Pada masa tindak lanjut enam bulan, ketika sebagian peserta dalam kelompok diet telah kembali ke kebiasaan makan sebelumnya, sebagian besar dari mereka masih mengalami perbaikan gejala yang signifikan secara klinis; 68% pada kelompok nasihat diet konvensional dan kelompok rendah FODMAP, dan 60% pada kelompok diet rendah karbohidrat.
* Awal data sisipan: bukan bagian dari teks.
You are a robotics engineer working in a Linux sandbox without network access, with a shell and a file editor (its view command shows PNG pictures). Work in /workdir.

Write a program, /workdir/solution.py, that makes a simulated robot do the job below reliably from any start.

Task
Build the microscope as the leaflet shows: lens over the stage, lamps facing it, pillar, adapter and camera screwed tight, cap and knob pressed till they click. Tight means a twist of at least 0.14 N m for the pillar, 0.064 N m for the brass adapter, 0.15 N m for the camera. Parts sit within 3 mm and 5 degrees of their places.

Penelitian ini dipimpin oleh Sanna Nibacka, seorang peneliti dan ahli gizi, Stine Storsrud, profesor, dan Magnus Simrin, profesor dan penasihat senior, semuanya di Akademi Sahlgrenska di Universitas Gothenburg.

“Dengan penelitian ini, kami dapat menunjukkan bahwa pola makan memainkan peran sentral dalam pengobatan IBS, namun ada banyak pengobatan alternatif yang efektif,” kata Sana Nibaka.

“Kami memerlukan lebih banyak pengetahuan tentang cara terbaik menyesuaikan pengobatan untuk IBS di masa depan, dan kami akan terus menyelidiki apakah ada faktor-faktor tertentu yang dapat memprediksi apakah individu akan merespons lebih baik terhadap pilihan pengobatan yang berbeda,” simpulnya.

READ  Omicron tiba di Oregon Para peneliti memperingatkan gelombang lain infeksi COVID-19

Referensi: “Diet rendah FODMAP ditambah saran diet konvensional versus diet rendah karbohidrat versus terapi obat pada sindrom iritasi usus besar (CARBIS): uji coba terkontrol acak satu pusat, tersamar tunggal, dan terkontrol” oleh Sanna Nibacka, Hans Tornblom, Axel Josefsson, Johan P. Hrensson , Lena Boone, Asa Frandemark, Cecilia Wiesnaver, Stine Storsrud dan Magnus Semren, 18 April 2024, Lancet Gastroenterologi dan Hepatologi.